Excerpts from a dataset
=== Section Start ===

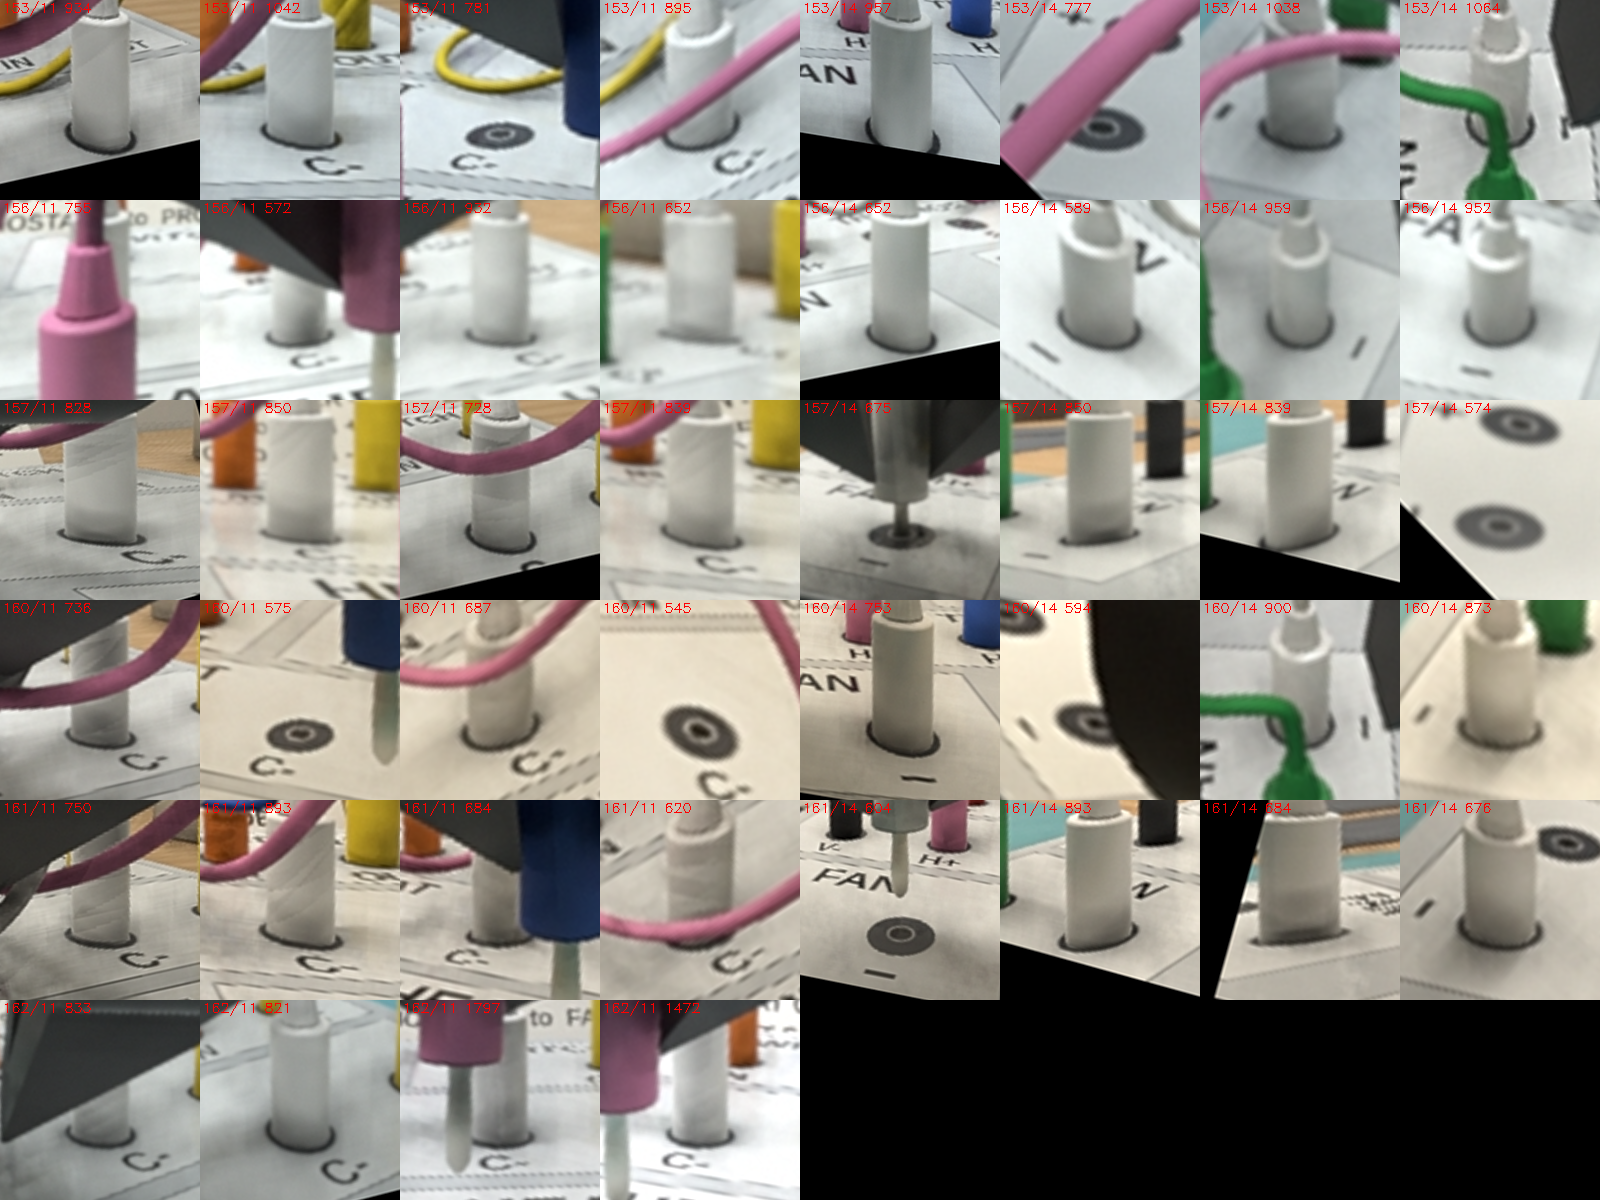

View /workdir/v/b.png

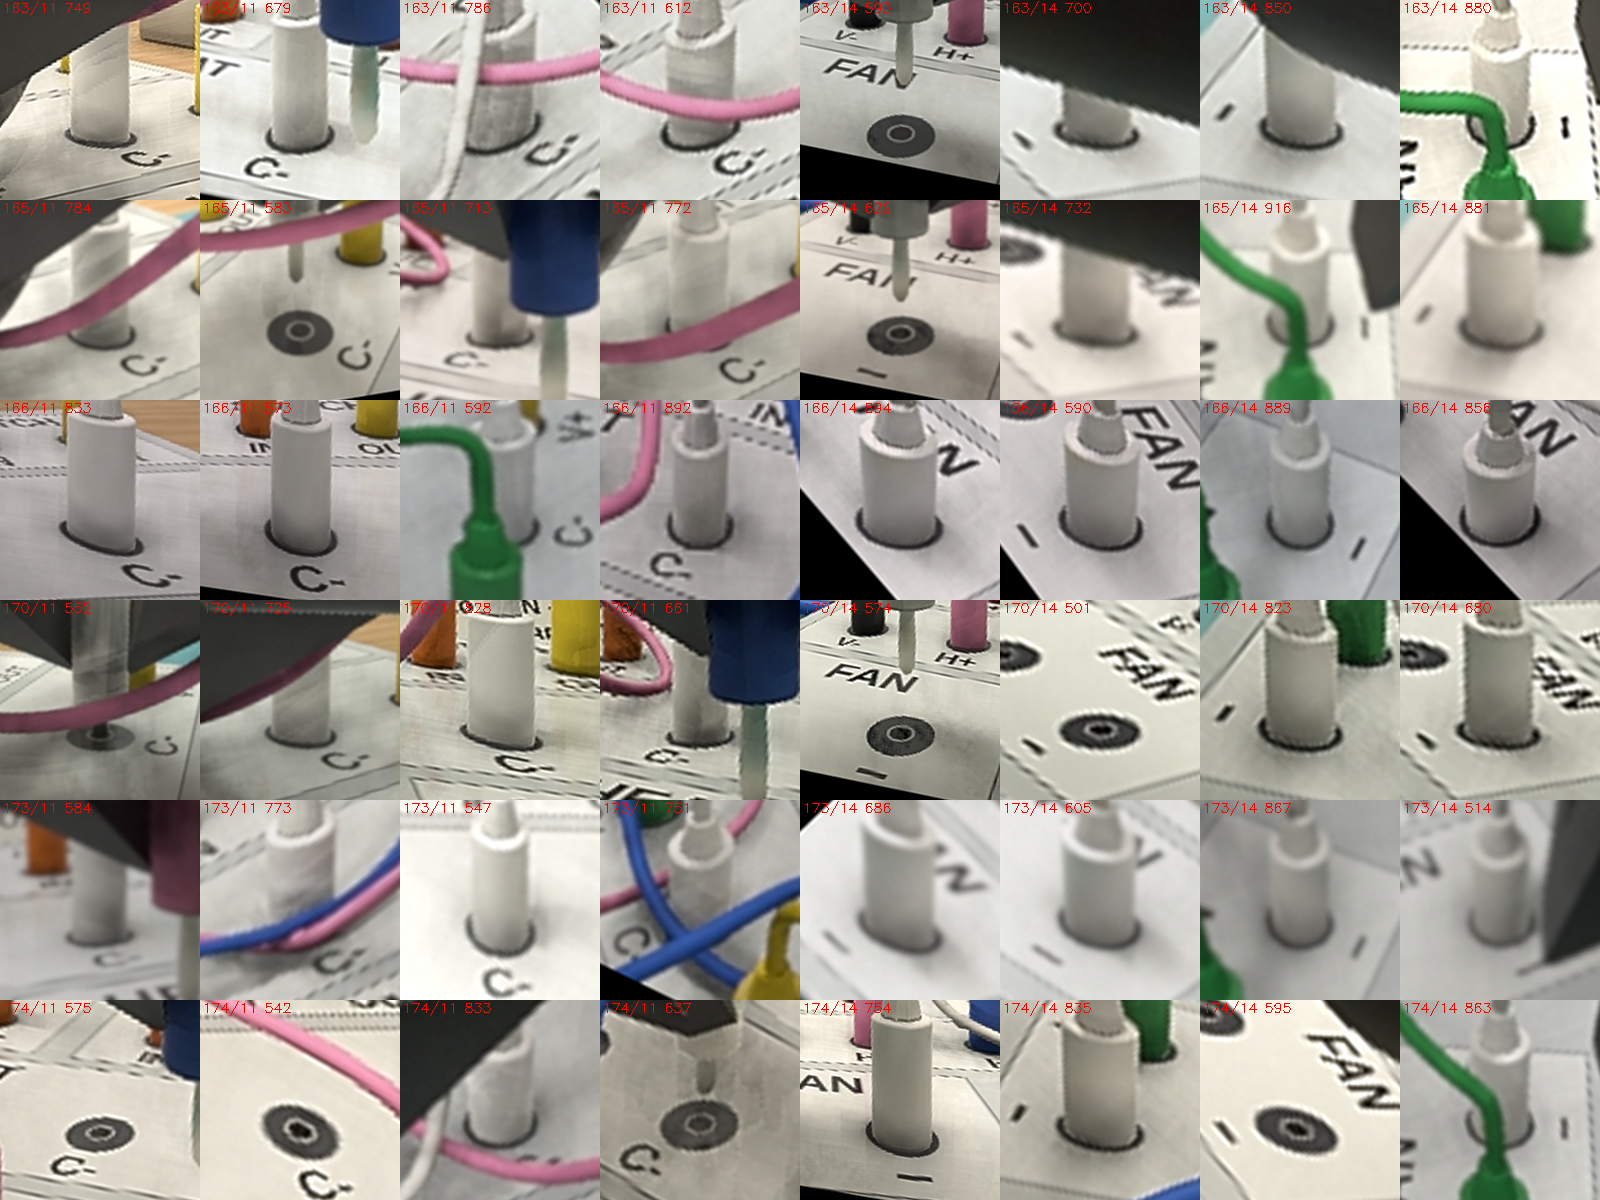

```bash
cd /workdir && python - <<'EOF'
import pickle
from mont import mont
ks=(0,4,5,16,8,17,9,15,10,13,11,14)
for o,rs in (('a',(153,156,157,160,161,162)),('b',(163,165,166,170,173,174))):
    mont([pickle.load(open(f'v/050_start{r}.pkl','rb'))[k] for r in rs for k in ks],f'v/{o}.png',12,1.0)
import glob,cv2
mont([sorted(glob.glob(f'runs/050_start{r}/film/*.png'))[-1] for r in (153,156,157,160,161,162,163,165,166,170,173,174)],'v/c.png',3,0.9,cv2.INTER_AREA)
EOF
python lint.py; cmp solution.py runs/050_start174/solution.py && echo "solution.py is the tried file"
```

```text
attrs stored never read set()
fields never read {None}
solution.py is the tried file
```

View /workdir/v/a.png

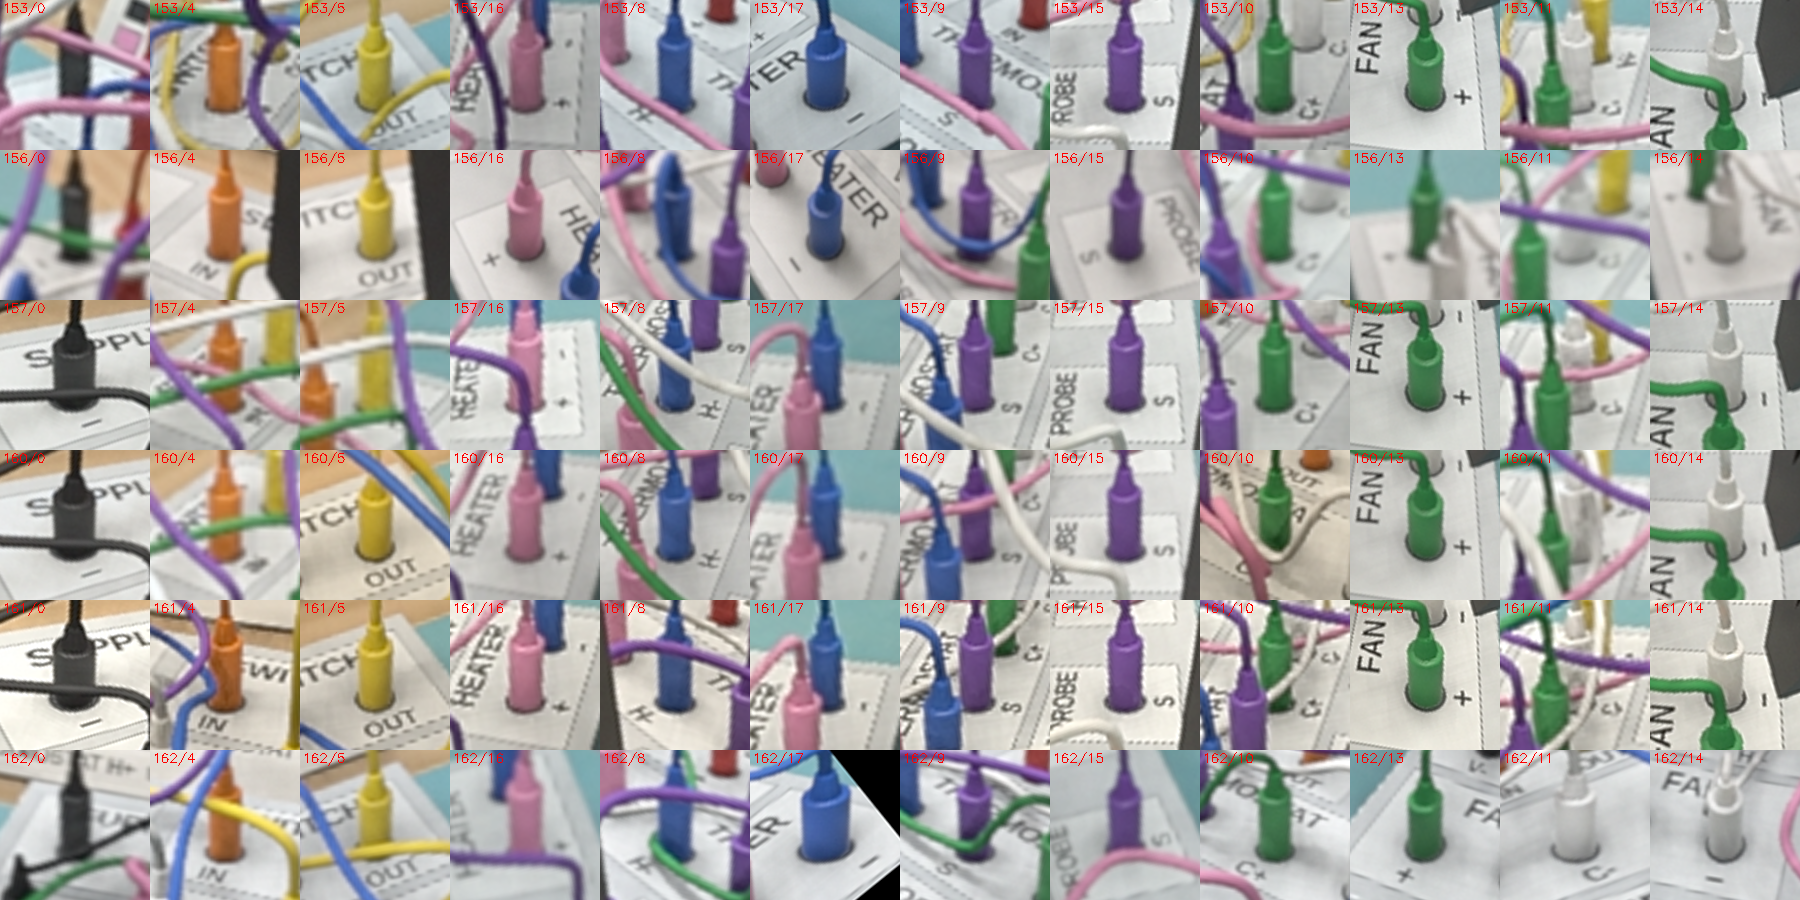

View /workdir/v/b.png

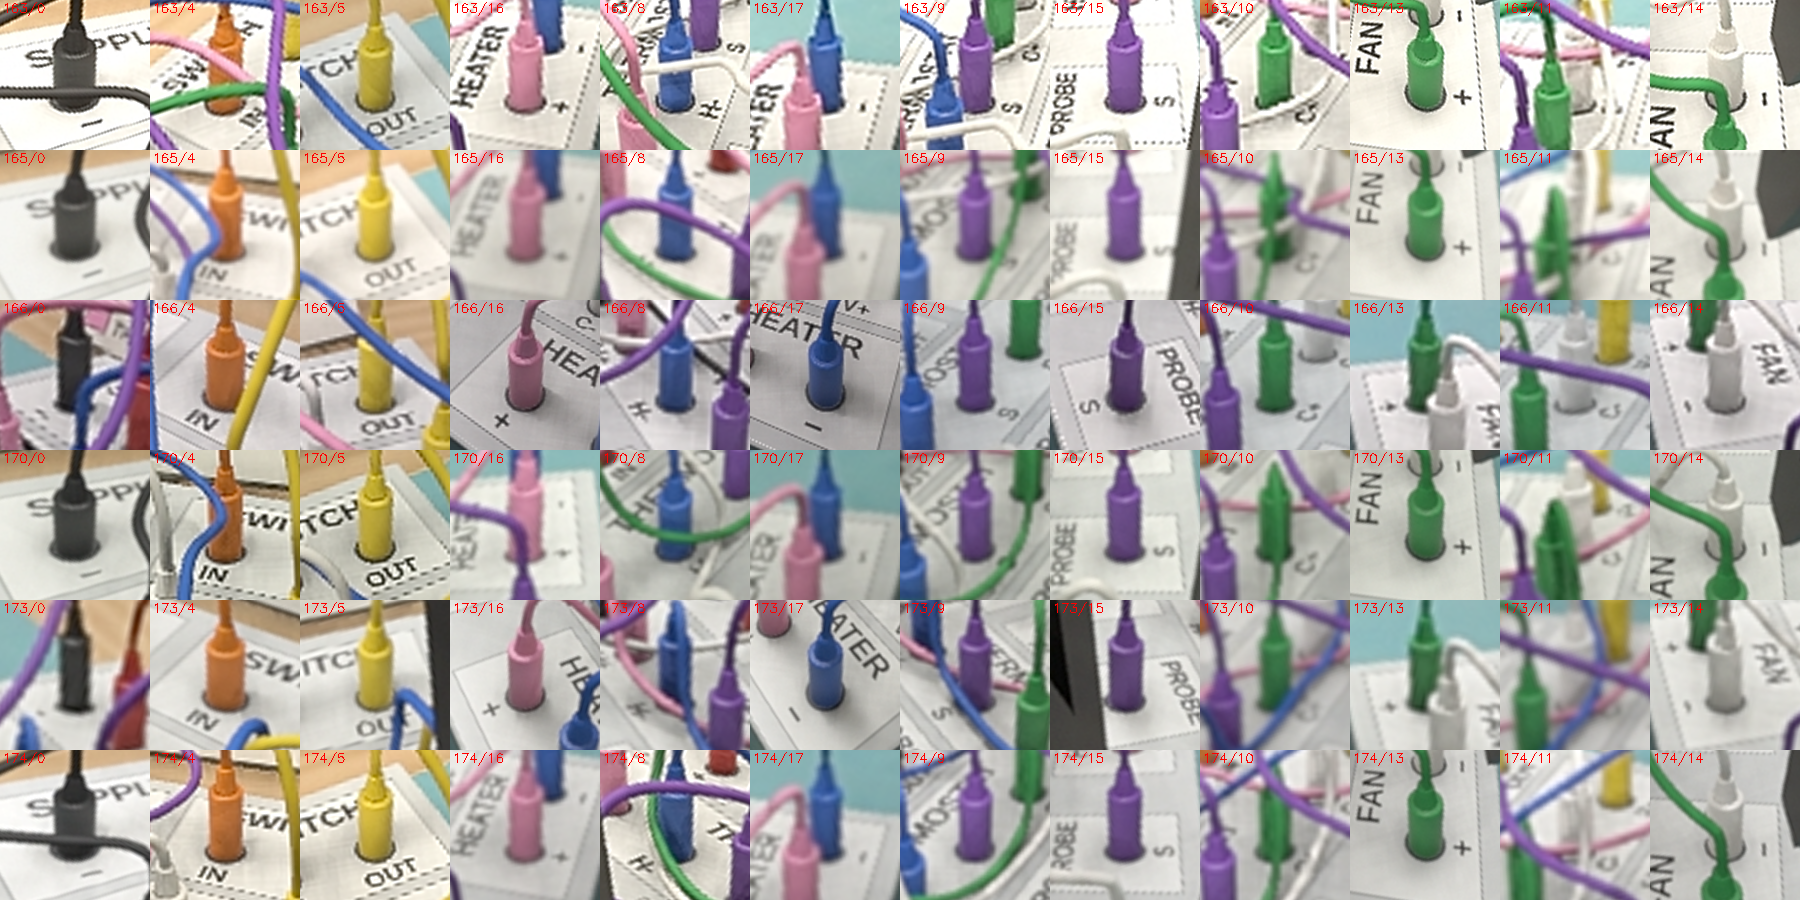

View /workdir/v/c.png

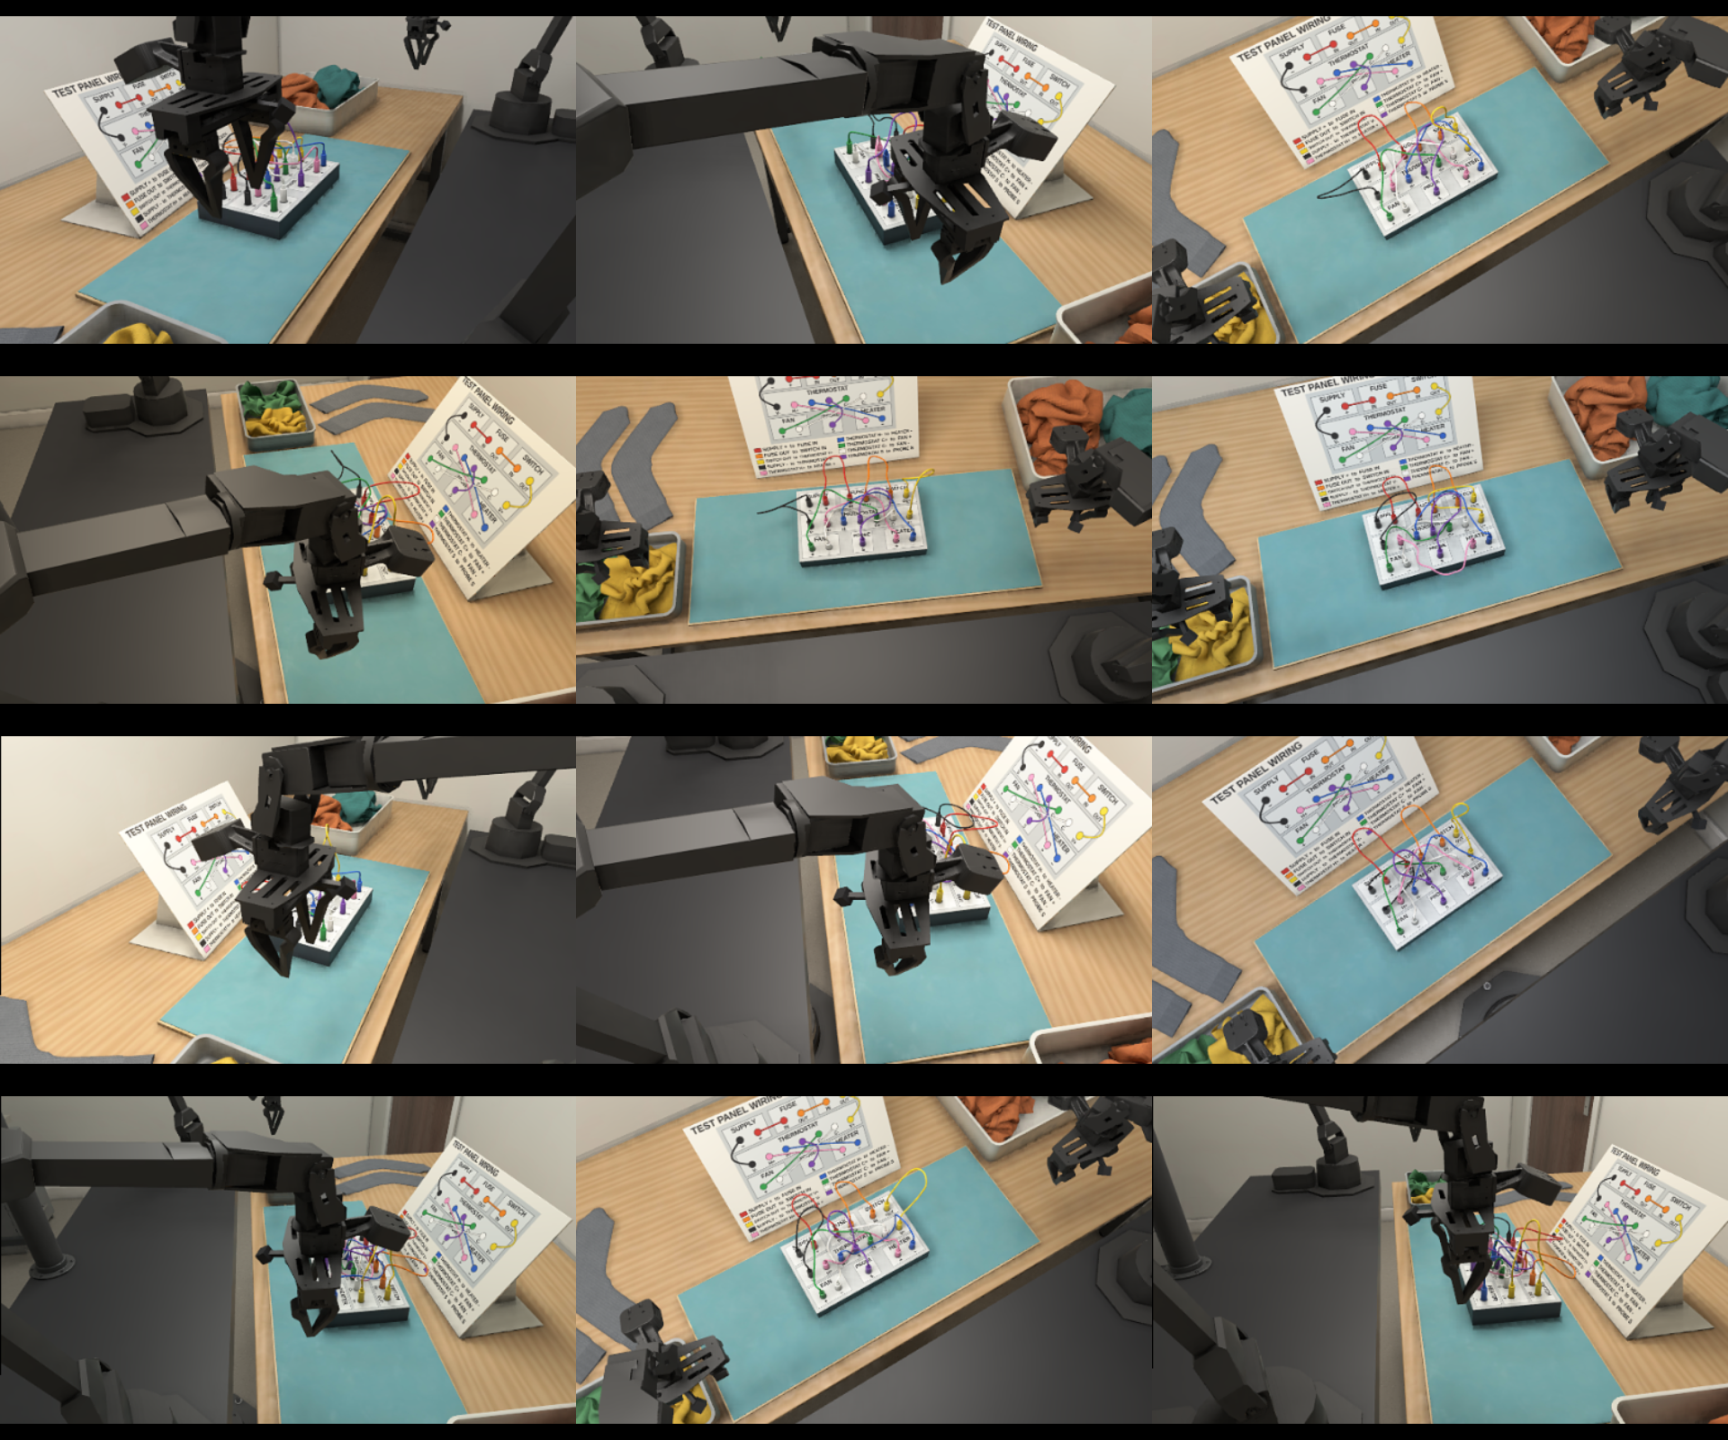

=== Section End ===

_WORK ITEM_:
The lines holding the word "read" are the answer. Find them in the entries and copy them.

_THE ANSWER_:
attrs stored never read set()
fields never read {None}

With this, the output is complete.